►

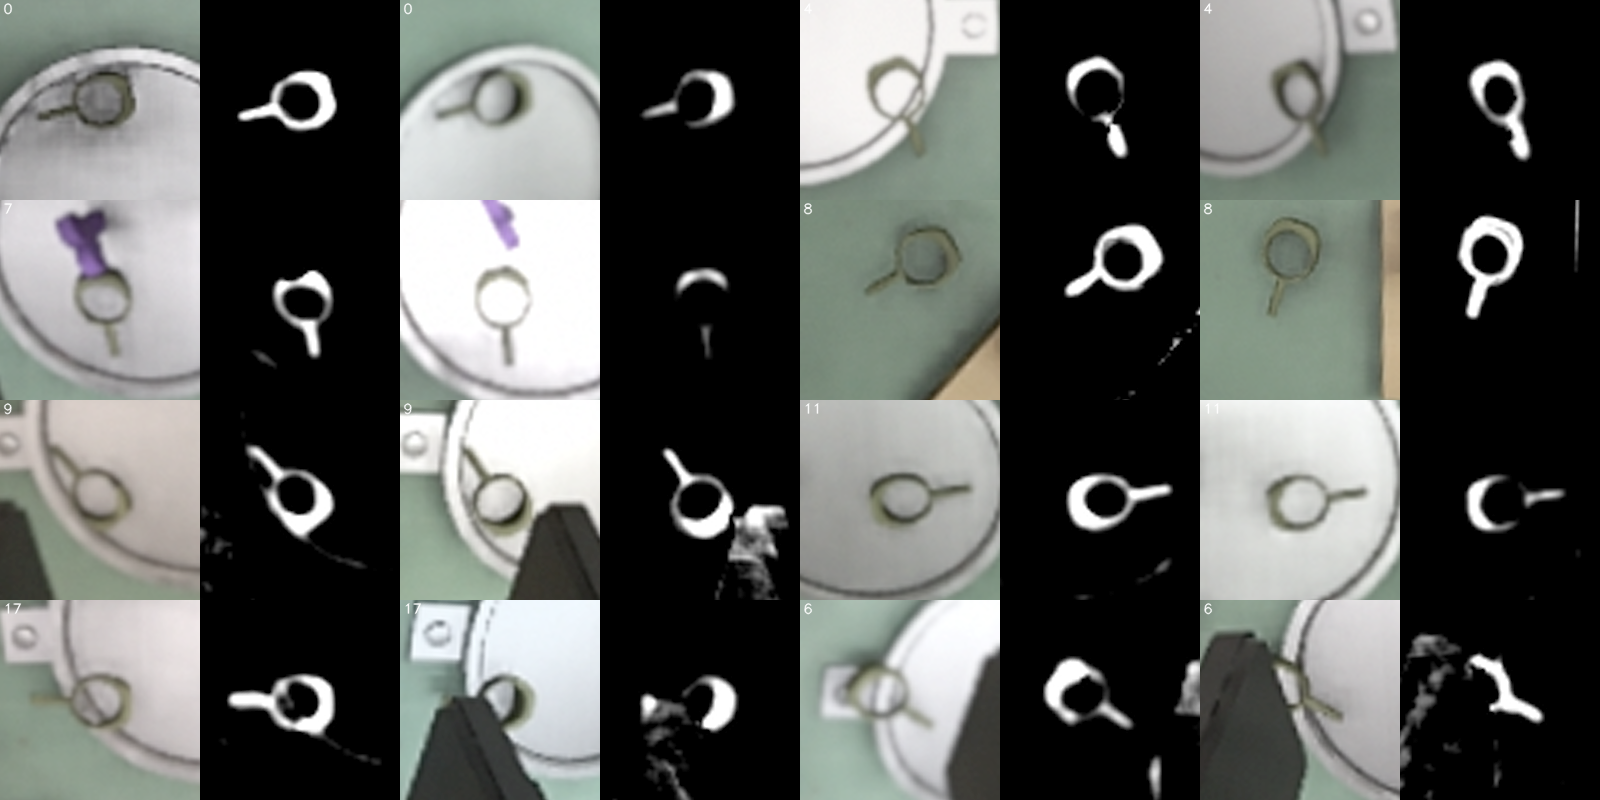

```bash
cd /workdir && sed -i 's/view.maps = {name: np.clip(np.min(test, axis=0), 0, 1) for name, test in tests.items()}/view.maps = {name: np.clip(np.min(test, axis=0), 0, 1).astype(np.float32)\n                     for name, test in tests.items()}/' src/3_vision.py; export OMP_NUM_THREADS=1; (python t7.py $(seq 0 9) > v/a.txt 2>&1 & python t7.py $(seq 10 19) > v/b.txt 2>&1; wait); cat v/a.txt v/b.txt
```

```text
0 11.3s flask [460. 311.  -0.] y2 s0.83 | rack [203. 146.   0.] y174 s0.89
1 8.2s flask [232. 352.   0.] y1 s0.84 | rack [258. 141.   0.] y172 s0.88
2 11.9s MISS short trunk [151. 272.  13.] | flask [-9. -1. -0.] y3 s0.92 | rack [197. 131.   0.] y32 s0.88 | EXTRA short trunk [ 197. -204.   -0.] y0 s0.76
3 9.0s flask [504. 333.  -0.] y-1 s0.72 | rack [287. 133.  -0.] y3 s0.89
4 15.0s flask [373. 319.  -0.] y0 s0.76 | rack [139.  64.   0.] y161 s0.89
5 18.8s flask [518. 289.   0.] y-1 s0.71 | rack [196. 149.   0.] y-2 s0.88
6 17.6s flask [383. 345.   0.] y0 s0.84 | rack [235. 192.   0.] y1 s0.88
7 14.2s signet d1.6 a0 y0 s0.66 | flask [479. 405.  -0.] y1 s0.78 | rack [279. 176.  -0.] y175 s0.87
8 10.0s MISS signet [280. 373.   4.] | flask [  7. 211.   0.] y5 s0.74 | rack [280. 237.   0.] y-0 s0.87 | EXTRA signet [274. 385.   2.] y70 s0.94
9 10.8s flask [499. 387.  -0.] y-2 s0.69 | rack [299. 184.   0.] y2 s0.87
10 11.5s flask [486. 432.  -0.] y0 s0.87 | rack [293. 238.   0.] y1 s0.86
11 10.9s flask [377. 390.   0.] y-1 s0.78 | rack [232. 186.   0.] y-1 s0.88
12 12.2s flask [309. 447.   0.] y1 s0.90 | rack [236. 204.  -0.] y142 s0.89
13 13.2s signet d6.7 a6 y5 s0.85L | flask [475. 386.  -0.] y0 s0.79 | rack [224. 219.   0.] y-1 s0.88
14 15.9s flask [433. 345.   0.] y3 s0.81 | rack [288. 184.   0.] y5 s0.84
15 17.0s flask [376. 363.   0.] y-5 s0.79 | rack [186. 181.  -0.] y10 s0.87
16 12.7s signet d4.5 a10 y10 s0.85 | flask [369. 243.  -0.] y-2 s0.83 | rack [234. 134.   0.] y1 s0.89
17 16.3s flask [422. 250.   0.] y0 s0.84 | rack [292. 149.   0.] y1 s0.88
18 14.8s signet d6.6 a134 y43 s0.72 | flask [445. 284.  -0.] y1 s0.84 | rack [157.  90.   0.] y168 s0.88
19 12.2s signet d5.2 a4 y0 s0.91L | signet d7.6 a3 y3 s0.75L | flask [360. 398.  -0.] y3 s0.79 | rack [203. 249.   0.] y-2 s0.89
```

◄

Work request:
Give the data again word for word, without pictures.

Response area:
```bash
cd /workdir && sed -i 's/view.maps = {name: np.clip(np.min(test, axis=0), 0, 1) for name, test in tests.items()}/view.maps = {name: np.clip(np.min(test, axis=0), 0, 1).astype(np.float32)\n                     for name, test in tests.items()}/' src/3_vision.py; export OMP_NUM_THREADS=1; (python t7.py $(seq 0 9) > v/a.txt 2>&1 & python t7.py $(seq 10 19) > v/b.txt 2>&1; wait); cat v/a.txt v/b.txt
```

```text
0 11.3s flask [460. 311.  -0.] y2 s0.83 | rack [203. 146.   0.] y174 s0.89
1 8.2s flask [232. 352.   0.] y1 s0.84 | rack [258. 141.   0.] y172 s0.88
2 11.9s MISS short trunk [151. 272.  13.] | flask [-9. -1. -0.] y3 s0.92 | rack [197. 131.   0.] y32 s0.88 | EXTRA short trunk [ 197. -204.   -0.] y0 s0.76
3 9.0s flask [504. 333.  -0.] y-1 s0.72 | rack [287. 133.  -0.] y3 s0.89
4 15.0s flask [373. 319.  -0.] y0 s0.76 | rack [139.  64.   0.] y161 s0.89
5 18.8s flask [518. 289.   0.] y-1 s0.71 | rack [196. 149.   0.] y-2 s0.88
6 17.6s flask [383. 345.   0.] y0 s0.84 | rack [235. 192.   0.] y1 s0.88
7 14.2s signet d1.6 a0 y0 s0.66 | flask [479. 405.  -0.] y1 s0.78 | rack [279. 176.  -0.] y175 s0.87
8 10.0s MISS signet [280. 373.   4.] | flask [  7. 211.   0.] y5 s0.74 | rack [280. 237.   0.] y-0 s0.87 | EXTRA signet [274. 385.   2.] y70 s0.94
9 10.8s flask [499. 387.  -0.] y-2 s0.69 | rack [299. 184.   0.] y2 s0.87
10 11.5s flask [486. 432.  -0.] y0 s0.87 | rack [293. 238.   0.] y1 s0.86
11 10.9s flask [377. 390.   0.] y-1 s0.78 | rack [232. 186.   0.] y-1 s0.88
12 12.2s flask [309. 447.   0.] y1 s0.90 | rack [236. 204.  -0.] y142 s0.89
13 13.2s signet d6.7 a6 y5 s0.85L | flask [475. 386.  -0.] y0 s0.79 | rack [224. 219.   0.] y-1 s0.88
14 15.9s flask [433. 345.   0.] y3 s0.81 | rack [288. 184.   0.] y5 s0.84
15 17.0s flask [376. 363.   0.] y-5 s0.79 | rack [186. 181.  -0.] y10 s0.87
16 12.7s signet d4.5 a10 y10 s0.85 | flask [369. 243.  -0.] y-2 s0.83 | rack [234. 134.   0.] y1 s0.89
17 16.3s flask [422. 250.   0.] y0 s0.84 | rack [292. 149.   0.] y1 s0.88
18 14.8s signet d6.6 a134 y43 s0.72 | flask [445. 284.  -0.] y1 s0.84 | rack [157.  90.   0.] y168 s0.88
19 12.2s signet d5.2 a4 y0 s0.91L | signet d7.6 a3 y3 s0.75L | flask [360. 398.  -0.] y3 s0.79 | rack [203. 249.   0.] y-2 s0.89
```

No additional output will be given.